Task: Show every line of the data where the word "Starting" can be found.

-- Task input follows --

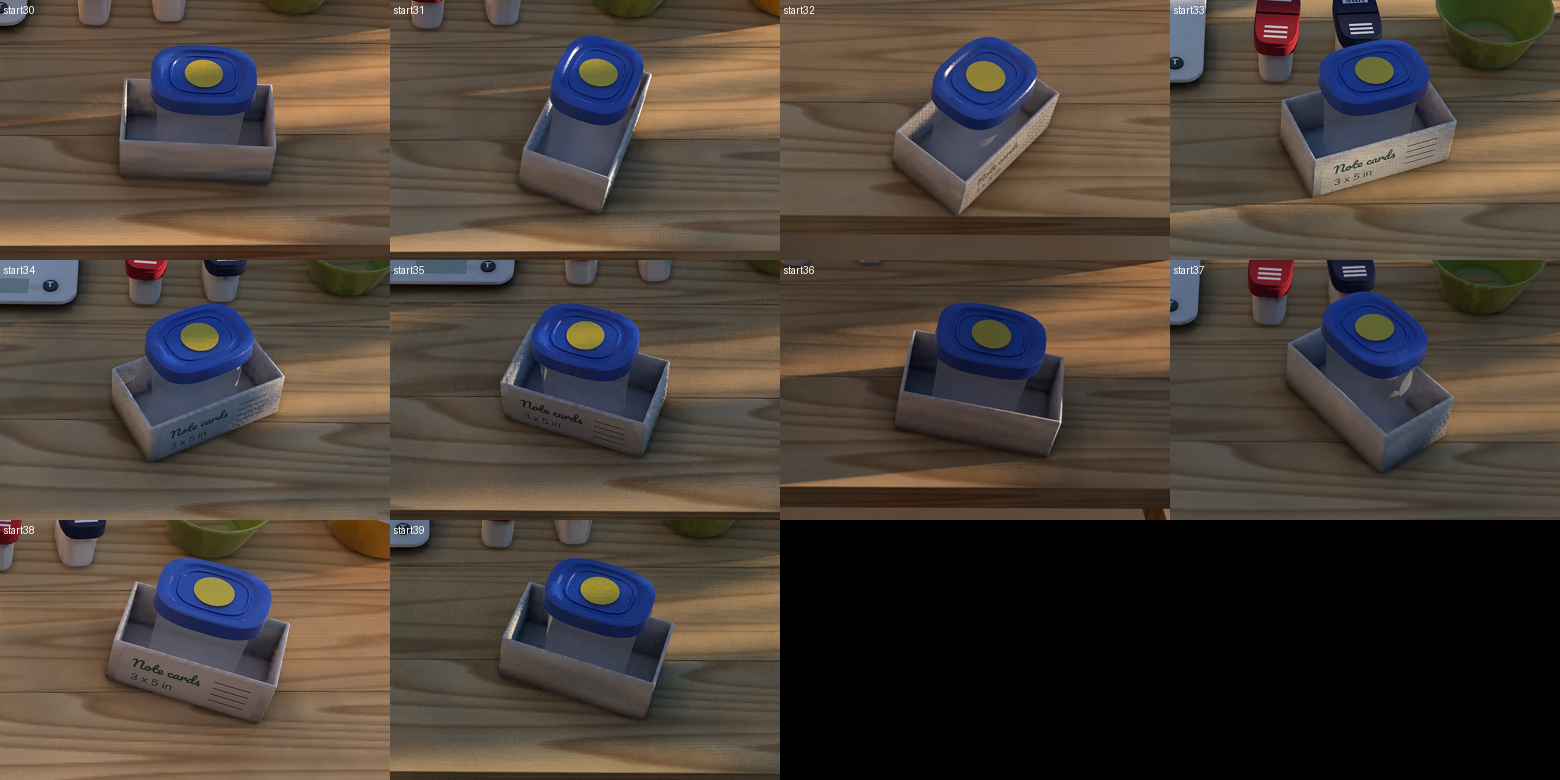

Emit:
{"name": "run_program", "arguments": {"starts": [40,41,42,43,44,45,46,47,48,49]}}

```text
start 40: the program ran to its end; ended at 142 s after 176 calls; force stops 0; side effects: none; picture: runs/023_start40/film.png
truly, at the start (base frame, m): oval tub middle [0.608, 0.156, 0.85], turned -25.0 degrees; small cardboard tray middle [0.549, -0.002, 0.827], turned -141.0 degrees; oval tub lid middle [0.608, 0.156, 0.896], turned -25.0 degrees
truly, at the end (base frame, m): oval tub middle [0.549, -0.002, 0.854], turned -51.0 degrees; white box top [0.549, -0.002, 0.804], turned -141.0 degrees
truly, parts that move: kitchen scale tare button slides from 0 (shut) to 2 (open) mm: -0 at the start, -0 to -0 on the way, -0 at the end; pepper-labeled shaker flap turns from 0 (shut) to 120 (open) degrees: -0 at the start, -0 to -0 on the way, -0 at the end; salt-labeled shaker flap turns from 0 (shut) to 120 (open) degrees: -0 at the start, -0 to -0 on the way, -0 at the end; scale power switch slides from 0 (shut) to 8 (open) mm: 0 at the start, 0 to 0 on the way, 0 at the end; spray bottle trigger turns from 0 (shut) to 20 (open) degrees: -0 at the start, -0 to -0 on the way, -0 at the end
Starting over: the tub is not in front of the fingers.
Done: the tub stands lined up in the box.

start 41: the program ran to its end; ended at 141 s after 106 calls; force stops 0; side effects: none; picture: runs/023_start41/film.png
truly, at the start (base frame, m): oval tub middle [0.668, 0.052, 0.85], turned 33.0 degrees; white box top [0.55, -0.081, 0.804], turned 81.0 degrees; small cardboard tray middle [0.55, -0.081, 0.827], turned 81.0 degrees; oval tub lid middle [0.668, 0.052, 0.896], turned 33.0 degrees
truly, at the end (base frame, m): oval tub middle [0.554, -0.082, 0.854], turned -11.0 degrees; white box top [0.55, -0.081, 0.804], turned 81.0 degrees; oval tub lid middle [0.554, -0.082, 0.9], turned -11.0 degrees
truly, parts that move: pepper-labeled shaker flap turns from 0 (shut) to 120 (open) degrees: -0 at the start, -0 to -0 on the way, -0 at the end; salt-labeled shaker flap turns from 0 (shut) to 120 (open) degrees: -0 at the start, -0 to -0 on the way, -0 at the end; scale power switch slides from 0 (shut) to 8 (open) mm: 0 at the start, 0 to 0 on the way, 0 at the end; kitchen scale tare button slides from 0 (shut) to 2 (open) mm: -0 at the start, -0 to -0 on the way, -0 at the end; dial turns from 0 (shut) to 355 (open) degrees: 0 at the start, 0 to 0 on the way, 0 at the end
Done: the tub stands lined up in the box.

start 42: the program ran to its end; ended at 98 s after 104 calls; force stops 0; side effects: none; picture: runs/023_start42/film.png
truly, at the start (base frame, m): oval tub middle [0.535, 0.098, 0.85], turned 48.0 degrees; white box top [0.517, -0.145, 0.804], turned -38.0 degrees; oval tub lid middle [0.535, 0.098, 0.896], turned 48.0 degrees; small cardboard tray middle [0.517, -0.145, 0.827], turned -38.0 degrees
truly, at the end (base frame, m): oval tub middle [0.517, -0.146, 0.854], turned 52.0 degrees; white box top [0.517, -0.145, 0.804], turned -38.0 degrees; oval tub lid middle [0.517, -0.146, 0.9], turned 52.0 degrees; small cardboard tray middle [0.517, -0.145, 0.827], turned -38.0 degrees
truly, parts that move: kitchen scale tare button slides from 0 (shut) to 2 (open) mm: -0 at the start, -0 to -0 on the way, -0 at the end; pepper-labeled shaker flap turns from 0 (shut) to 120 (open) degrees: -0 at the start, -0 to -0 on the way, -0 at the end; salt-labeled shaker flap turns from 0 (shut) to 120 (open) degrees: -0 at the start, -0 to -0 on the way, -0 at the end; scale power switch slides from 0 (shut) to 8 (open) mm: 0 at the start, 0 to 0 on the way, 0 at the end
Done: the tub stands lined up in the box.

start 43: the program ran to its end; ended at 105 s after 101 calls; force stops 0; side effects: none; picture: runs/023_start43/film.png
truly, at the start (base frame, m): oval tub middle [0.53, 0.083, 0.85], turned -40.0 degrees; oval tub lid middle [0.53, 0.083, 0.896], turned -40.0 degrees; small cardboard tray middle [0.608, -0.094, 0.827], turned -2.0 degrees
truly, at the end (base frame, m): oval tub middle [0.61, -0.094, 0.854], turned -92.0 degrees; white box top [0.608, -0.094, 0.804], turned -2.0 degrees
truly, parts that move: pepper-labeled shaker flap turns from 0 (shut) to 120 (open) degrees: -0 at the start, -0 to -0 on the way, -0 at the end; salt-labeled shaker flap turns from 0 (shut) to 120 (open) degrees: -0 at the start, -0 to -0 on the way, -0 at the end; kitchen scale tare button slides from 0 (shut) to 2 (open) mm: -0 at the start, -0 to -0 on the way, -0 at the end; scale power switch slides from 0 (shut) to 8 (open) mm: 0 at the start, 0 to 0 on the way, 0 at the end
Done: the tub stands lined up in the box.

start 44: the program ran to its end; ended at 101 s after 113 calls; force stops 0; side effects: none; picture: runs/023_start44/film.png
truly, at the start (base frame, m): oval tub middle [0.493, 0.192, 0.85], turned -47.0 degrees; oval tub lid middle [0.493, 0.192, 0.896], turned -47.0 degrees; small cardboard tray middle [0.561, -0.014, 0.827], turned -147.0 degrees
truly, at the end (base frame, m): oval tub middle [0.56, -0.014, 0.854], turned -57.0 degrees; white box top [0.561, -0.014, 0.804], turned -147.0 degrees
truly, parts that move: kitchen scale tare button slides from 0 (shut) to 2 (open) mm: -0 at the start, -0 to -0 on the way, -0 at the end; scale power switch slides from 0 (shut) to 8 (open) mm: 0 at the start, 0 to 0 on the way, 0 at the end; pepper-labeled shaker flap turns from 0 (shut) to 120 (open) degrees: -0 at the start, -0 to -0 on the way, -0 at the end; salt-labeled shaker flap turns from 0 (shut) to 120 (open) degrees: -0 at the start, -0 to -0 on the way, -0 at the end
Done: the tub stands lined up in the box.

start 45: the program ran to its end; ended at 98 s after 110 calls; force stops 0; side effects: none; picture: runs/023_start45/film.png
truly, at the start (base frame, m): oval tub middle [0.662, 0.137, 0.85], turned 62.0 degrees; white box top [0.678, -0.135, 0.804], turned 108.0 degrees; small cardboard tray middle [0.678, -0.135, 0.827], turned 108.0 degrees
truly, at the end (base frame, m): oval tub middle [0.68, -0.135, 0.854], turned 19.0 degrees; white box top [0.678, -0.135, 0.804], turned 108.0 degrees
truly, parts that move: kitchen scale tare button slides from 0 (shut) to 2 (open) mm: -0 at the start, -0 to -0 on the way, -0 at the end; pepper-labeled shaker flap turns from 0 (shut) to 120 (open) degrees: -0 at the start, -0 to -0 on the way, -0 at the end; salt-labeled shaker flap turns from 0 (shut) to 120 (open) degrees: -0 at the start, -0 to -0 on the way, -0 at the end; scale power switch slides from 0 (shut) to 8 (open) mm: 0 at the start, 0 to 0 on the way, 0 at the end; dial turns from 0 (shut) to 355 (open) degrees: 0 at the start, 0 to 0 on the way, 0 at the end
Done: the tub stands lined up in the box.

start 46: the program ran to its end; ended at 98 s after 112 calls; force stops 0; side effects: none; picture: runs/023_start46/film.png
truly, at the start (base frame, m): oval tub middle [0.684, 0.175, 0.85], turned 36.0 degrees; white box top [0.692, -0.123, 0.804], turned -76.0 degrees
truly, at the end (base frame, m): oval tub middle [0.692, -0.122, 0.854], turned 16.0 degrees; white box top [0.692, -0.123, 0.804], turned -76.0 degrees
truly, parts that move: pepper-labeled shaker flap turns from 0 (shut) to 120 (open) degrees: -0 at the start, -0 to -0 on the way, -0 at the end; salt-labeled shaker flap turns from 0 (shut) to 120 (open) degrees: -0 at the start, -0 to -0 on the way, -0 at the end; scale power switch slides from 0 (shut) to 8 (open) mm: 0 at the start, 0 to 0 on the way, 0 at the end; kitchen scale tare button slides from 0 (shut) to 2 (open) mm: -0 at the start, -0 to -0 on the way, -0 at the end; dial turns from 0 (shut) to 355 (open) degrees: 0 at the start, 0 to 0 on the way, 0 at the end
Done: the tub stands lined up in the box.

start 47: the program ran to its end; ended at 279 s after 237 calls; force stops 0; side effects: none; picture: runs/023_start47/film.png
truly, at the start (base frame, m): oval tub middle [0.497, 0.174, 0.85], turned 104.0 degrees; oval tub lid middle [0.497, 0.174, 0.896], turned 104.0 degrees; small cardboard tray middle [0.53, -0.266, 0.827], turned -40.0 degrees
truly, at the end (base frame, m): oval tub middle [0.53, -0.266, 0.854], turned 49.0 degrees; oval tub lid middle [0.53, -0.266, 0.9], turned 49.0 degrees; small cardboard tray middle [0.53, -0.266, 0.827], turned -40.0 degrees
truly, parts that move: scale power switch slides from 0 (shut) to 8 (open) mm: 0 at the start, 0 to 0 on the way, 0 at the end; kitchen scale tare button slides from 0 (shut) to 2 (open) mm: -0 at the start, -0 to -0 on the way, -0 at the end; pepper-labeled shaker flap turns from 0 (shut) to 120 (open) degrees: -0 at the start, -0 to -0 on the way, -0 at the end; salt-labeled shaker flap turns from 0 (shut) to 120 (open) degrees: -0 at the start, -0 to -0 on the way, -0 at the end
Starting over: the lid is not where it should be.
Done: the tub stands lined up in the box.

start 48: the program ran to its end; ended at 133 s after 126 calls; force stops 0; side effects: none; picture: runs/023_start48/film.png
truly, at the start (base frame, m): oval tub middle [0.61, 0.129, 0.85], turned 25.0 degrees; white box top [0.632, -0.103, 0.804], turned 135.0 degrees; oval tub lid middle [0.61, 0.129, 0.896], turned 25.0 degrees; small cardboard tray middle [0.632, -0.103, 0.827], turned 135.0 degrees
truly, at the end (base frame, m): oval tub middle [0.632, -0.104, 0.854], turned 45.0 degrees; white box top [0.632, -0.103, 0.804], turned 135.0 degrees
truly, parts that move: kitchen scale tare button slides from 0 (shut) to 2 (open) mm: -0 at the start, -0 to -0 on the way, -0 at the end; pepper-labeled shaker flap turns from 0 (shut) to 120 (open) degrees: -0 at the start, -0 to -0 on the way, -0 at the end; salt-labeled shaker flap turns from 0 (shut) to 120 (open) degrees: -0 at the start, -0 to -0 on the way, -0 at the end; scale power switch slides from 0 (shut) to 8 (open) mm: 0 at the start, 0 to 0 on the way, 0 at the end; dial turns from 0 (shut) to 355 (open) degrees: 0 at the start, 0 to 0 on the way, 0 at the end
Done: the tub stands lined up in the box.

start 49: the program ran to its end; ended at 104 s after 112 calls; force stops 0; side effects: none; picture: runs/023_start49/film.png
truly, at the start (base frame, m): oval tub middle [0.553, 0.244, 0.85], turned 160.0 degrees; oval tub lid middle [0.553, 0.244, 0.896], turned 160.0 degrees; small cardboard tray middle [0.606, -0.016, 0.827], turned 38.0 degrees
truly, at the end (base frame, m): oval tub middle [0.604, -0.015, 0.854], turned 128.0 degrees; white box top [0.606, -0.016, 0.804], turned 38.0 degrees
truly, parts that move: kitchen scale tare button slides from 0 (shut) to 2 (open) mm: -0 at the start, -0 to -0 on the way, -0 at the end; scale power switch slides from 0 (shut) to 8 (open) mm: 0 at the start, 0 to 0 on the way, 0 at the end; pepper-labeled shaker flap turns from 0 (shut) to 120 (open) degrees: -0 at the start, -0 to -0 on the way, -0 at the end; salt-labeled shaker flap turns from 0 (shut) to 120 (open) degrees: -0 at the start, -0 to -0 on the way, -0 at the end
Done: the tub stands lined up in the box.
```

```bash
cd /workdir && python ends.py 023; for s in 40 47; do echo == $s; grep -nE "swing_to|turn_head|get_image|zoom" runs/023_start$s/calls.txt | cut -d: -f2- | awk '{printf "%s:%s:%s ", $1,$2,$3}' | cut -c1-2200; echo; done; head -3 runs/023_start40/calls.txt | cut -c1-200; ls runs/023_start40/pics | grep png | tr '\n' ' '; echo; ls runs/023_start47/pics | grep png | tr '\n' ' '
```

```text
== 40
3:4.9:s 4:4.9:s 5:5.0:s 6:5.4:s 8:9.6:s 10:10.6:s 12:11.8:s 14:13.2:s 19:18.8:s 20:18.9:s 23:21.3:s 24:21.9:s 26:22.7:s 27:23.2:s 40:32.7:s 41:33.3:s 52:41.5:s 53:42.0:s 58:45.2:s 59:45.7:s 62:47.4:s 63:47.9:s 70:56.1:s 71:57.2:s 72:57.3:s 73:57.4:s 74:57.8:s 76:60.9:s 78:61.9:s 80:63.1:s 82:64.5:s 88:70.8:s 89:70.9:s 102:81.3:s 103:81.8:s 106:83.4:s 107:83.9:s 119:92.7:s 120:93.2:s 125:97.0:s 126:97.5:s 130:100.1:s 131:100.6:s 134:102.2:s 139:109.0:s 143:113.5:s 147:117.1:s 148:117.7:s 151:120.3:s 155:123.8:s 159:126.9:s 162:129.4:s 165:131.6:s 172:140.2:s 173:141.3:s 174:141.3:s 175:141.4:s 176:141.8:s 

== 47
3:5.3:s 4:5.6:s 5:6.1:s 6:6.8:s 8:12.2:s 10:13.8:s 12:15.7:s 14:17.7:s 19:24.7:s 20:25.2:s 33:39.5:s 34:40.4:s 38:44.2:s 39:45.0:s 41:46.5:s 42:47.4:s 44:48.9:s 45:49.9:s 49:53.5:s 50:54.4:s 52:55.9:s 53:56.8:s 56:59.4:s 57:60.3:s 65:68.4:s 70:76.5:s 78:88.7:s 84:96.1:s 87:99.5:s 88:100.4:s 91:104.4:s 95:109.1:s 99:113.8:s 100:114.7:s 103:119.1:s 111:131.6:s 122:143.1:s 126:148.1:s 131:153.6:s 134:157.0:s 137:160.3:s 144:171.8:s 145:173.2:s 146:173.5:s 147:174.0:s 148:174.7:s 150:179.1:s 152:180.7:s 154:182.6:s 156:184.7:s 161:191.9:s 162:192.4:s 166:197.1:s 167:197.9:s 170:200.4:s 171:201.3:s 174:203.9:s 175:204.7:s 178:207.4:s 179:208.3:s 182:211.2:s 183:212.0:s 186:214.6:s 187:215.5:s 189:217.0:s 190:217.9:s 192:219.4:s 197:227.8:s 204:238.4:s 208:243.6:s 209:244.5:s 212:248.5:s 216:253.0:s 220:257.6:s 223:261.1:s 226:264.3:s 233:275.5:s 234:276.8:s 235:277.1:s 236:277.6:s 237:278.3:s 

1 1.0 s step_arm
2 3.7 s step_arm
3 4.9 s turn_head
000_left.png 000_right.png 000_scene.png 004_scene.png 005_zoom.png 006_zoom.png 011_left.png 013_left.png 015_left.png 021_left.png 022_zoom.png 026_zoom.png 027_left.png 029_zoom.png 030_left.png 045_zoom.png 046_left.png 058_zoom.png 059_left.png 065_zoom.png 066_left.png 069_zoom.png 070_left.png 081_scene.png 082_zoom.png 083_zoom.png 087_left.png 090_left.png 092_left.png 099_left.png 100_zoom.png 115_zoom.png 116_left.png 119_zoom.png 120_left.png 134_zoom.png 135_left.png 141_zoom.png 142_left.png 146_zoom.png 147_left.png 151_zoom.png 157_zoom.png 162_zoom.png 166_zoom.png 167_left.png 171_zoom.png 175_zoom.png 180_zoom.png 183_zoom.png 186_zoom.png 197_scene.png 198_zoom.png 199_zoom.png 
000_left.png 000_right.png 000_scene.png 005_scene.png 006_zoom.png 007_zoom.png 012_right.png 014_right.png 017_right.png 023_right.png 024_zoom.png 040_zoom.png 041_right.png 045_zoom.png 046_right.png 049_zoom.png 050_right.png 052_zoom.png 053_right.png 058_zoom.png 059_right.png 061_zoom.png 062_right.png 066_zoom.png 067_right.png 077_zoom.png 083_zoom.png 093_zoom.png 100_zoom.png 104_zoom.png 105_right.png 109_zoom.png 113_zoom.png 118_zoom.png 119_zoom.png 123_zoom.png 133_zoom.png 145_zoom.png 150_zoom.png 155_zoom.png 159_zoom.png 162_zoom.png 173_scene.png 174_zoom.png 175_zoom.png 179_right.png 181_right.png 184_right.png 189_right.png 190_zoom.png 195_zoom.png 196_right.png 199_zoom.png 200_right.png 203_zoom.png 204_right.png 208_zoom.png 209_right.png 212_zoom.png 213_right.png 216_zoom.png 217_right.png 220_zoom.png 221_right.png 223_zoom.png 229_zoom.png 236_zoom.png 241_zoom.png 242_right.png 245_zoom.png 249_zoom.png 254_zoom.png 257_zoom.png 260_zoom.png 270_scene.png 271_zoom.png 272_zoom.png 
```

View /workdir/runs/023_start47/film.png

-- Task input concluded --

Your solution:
Starting over: the tub is not in front of the fingers.
Starting over: the lid is not where it should be.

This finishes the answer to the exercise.